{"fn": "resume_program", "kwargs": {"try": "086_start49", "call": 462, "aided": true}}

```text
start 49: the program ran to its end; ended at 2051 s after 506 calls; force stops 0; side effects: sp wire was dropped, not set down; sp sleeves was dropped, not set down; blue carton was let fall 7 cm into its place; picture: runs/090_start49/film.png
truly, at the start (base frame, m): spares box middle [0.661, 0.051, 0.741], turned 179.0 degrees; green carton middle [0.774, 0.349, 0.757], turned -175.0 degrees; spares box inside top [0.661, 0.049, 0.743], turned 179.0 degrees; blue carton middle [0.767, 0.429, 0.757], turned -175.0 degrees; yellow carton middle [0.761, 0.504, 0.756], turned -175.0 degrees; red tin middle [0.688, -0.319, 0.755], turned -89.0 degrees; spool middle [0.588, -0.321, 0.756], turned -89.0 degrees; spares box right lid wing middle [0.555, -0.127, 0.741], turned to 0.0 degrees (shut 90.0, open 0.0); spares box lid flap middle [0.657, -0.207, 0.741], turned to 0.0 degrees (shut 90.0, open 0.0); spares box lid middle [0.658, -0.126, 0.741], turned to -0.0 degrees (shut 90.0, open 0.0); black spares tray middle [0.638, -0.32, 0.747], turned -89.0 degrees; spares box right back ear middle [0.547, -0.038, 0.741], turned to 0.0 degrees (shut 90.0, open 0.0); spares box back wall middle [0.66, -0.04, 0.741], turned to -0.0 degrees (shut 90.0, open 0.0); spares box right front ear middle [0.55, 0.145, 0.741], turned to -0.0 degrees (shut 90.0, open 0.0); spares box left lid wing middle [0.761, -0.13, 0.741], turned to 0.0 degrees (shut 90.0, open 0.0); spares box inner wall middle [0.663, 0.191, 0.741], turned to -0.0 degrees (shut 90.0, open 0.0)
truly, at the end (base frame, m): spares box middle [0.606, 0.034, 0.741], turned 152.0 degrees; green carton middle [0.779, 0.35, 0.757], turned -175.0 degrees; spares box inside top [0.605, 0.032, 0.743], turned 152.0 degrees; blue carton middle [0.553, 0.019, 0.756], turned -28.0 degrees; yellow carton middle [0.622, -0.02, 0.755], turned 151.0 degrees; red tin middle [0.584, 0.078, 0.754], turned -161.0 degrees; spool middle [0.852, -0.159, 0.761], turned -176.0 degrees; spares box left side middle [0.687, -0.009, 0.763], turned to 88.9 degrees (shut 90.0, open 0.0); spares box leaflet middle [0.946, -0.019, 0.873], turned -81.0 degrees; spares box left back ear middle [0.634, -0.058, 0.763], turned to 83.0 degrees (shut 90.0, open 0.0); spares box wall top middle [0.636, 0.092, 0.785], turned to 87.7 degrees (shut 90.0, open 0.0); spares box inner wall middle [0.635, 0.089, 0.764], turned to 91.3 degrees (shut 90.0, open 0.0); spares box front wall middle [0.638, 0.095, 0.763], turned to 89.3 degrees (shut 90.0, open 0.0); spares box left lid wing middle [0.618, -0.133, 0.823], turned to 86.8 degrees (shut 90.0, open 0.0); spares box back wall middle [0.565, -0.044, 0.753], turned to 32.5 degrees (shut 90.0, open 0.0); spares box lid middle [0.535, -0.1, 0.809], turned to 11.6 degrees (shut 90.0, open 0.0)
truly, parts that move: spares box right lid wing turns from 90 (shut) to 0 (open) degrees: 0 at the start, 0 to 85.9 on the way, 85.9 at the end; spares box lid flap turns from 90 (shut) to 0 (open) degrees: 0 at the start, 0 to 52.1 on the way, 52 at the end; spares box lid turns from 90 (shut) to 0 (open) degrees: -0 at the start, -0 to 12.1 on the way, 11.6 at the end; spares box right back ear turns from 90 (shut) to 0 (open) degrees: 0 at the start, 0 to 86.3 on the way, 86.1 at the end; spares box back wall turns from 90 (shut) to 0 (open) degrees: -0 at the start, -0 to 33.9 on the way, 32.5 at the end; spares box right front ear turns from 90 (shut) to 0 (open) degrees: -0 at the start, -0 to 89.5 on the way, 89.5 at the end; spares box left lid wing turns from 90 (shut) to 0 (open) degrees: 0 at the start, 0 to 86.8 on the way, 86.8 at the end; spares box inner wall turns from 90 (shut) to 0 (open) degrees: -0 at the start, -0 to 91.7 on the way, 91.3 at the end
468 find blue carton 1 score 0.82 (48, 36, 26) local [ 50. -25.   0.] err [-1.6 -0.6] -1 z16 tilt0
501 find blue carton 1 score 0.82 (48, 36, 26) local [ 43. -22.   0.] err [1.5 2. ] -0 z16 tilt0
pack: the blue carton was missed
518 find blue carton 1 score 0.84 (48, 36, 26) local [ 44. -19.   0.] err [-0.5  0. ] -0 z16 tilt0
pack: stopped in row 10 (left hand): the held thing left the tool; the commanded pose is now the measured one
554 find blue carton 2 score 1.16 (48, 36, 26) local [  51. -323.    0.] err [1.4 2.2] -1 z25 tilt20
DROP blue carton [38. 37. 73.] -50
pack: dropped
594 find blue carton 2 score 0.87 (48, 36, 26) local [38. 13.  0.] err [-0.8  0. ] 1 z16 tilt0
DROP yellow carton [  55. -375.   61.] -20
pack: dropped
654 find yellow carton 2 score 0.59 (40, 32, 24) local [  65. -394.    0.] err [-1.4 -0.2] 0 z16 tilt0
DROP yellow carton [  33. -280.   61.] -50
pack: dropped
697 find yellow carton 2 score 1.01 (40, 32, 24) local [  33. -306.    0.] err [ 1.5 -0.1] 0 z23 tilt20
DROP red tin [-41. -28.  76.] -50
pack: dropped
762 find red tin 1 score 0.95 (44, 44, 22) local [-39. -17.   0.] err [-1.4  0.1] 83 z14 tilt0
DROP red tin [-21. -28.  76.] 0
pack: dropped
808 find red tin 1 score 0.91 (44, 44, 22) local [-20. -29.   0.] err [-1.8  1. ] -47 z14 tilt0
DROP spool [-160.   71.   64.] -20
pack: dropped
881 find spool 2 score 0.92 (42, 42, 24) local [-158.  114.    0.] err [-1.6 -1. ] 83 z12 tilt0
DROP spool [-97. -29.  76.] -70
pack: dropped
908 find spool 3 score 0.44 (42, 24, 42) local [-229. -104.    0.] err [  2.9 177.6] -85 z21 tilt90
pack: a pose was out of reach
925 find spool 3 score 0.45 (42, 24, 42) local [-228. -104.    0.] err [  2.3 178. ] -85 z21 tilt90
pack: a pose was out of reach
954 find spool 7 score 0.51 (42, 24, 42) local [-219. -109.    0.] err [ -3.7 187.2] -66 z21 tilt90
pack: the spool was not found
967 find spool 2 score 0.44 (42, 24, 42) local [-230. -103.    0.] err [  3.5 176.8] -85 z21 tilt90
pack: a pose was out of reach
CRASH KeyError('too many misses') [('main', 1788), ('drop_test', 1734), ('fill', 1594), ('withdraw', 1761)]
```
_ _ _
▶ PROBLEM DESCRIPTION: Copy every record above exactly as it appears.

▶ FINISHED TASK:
{"fn": "resume_program", "kwargs": {"try": "086_start49", "call": 462, "aided": true}}

```text
start 49: the program ran to its end; ended at 2051 s after 506 calls; force stops 0; side effects: sp wire was dropped, not set down; sp sleeves was dropped, not set down; blue carton was let fall 7 cm into its place; picture: runs/090_start49/film.png
truly, at the start (base frame, m): spares box middle [0.661, 0.051, 0.741], turned 179.0 degrees; green carton middle [0.774, 0.349, 0.757], turned -175.0 degrees; spares box inside top [0.661, 0.049, 0.743], turned 179.0 degrees; blue carton middle [0.767, 0.429, 0.757], turned -175.0 degrees; yellow carton middle [0.761, 0.504, 0.756], turned -175.0 degrees; red tin middle [0.688, -0.319, 0.755], turned -89.0 degrees; spool middle [0.588, -0.321, 0.756], turned -89.0 degrees; spares box right lid wing middle [0.555, -0.127, 0.741], turned to 0.0 degrees (shut 90.0, open 0.0); spares box lid flap middle [0.657, -0.207, 0.741], turned to 0.0 degrees (shut 90.0, open 0.0); spares box lid middle [0.658, -0.126, 0.741], turned to -0.0 degrees (shut 90.0, open 0.0); black spares tray middle [0.638, -0.32, 0.747], turned -89.0 degrees; spares box right back ear middle [0.547, -0.038, 0.741], turned to 0.0 degrees (shut 90.0, open 0.0); spares box back wall middle [0.66, -0.04, 0.741], turned to -0.0 degrees (shut 90.0, open 0.0); spares box right front ear middle [0.55, 0.145, 0.741], turned to -0.0 degrees (shut 90.0, open 0.0); spares box left lid wing middle [0.761, -0.13, 0.741], turned to 0.0 degrees (shut 90.0, open 0.0); spares box inner wall middle [0.663, 0.191, 0.741], turned to -0.0 degrees (shut 90.0, open 0.0)
truly, at the end (base frame, m): spares box middle [0.606, 0.034, 0.741], turned 152.0 degrees; green carton middle [0.779, 0.35, 0.757], turned -175.0 degrees; spares box inside top [0.605, 0.032, 0.743], turned 152.0 degrees; blue carton middle [0.553, 0.019, 0.756], turned -28.0 degrees; yellow carton middle [0.622, -0.02, 0.755], turned 151.0 degrees; red tin middle [0.584, 0.078, 0.754], turned -161.0 degrees; spool middle [0.852, -0.159, 0.761], turned -176.0 degrees; spares box left side middle [0.687, -0.009, 0.763], turned to 88.9 degrees (shut 90.0, open 0.0); spares box leaflet middle [0.946, -0.019, 0.873], turned -81.0 degrees; spares box left back ear middle [0.634, -0.058, 0.763], turned to 83.0 degrees (shut 90.0, open 0.0); spares box wall top middle [0.636, 0.092, 0.785], turned to 87.7 degrees (shut 90.0, open 0.0); spares box inner wall middle [0.635, 0.089, 0.764], turned to 91.3 degrees (shut 90.0, open 0.0); spares box front wall middle [0.638, 0.095, 0.763], turned to 89.3 degrees (shut 90.0, open 0.0); spares box left lid wing middle [0.618, -0.133, 0.823], turned to 86.8 degrees (shut 90.0, open 0.0); spares box back wall middle [0.565, -0.044, 0.753], turned to 32.5 degrees (shut 90.0, open 0.0); spares box lid middle [0.535, -0.1, 0.809], turned to 11.6 degrees (shut 90.0, open 0.0)
truly, parts that move: spares box right lid wing turns from 90 (shut) to 0 (open) degrees: 0 at the start, 0 to 85.9 on the way, 85.9 at the end; spares box lid flap turns from 90 (shut) to 0 (open) degrees: 0 at the start, 0 to 52.1 on the way, 52 at the end; spares box lid turns from 90 (shut) to 0 (open) degrees: -0 at the start, -0 to 12.1 on the way, 11.6 at the end; spares box right back ear turns from 90 (shut) to 0 (open) degrees: 0 at the start, 0 to 86.3 on the way, 86.1 at the end; spares box back wall turns from 90 (shut) to 0 (open) degrees: -0 at the start, -0 to 33.9 on the way, 32.5 at the end; spares box right front ear turns from 90 (shut) to 0 (open) degrees: -0 at the start, -0 to 89.5 on the way, 89.5 at the end; spares box left lid wing turns from 90 (shut) to 0 (open) degrees: 0 at the start, 0 to 86.8 on the way, 86.8 at the end; spares box inner wall turns from 90 (shut) to 0 (open) degrees: -0 at the start, -0 to 91.7 on the way, 91.3 at the end
468 find blue carton 1 score 0.82 (48, 36, 26) local [ 50. -25.   0.] err [-1.6 -0.6] -1 z16 tilt0
501 find blue carton 1 score 0.82 (48, 36, 26) local [ 43. -22.   0.] err [1.5 2. ] -0 z16 tilt0
pack: the blue carton was missed
518 find blue carton 1 score 0.84 (48, 36, 26) local [ 44. -19.   0.] err [-0.5  0. ] -0 z16 tilt0
pack: stopped in row 10 (left hand): the held thing left the tool; the commanded pose is now the measured one
554 find blue carton 2 score 1.16 (48, 36, 26) local [  51. -323.    0.] err [1.4 2.2] -1 z25 tilt20
DROP blue carton [38. 37. 73.] -50
pack: dropped
594 find blue carton 2 score 0.87 (48, 36, 26) local [38. 13.  0.] err [-0.8  0. ] 1 z16 tilt0
DROP yellow carton [  55. -375.   61.] -20
pack: dropped
654 find yellow carton 2 score 0.59 (40, 32, 24) local [  65. -394.    0.] err [-1.4 -0.2] 0 z16 tilt0
DROP yellow carton [  33. -280.   61.] -50
pack: dropped
697 find yellow carton 2 score 1.01 (40, 32, 24) local [  33. -306.    0.] err [ 1.5 -0.1] 0 z23 tilt20
DROP red tin [-41. -28.  76.] -50
pack: dropped
762 find red tin 1 score 0.95 (44, 44, 22) local [-39. -17.   0.] err [-1.4  0.1] 83 z14 tilt0
DROP red tin [-21. -28.  76.] 0
pack: dropped
808 find red tin 1 score 0.91 (44, 44, 22) local [-20. -29.   0.] err [-1.8  1. ] -47 z14 tilt0
DROP spool [-160.   71.   64.] -20
pack: dropped
881 find spool 2 score 0.92 (42, 42, 24) local [-158.  114.    0.] err [-1.6 -1. ] 83 z12 tilt0
DROP spool [-97. -29.  76.] -70
pack: dropped
908 find spool 3 score 0.44 (42, 24, 42) local [-229. -104.    0.] err [  2.9 177.6] -85 z21 tilt90
pack: a pose was out of reach
925 find spool 3 score 0.45 (42, 24, 42) local [-228. -104.    0.] err [  2.3 178. ] -85 z21 tilt90
pack: a pose was out of reach
954 find spool 7 score 0.51 (42, 24, 42) local [-219. -109.    0.] err [ -3.7 187.2] -66 z21 tilt90
pack: the spool was not found
967 find spool 2 score 0.44 (42, 24, 42) local [-230. -103.    0.] err [  3.5 176.8] -85 z21 tilt90
pack: a pose was out of reach
CRASH KeyError('too many misses') [('main', 1788), ('drop_test', 1734), ('fill', 1594), ('withdraw', 1761)]
```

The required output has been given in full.